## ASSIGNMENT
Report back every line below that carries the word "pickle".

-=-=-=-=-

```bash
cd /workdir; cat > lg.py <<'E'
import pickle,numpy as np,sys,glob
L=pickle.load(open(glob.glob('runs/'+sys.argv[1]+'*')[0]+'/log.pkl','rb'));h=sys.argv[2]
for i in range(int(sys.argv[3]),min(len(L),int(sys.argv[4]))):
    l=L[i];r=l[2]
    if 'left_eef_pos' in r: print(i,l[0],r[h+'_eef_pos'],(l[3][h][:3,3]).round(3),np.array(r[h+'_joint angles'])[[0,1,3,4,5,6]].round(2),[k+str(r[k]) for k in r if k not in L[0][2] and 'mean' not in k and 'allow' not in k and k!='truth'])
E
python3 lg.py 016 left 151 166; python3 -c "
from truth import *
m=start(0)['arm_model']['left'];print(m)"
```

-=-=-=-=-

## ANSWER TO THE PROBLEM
import pickle,numpy as np,sys,glob
L=pickle.load(open(glob.glob('runs/'+sys.argv[1]+'*')[0]+'/log.pkl','rb'));h=sys.argv[2]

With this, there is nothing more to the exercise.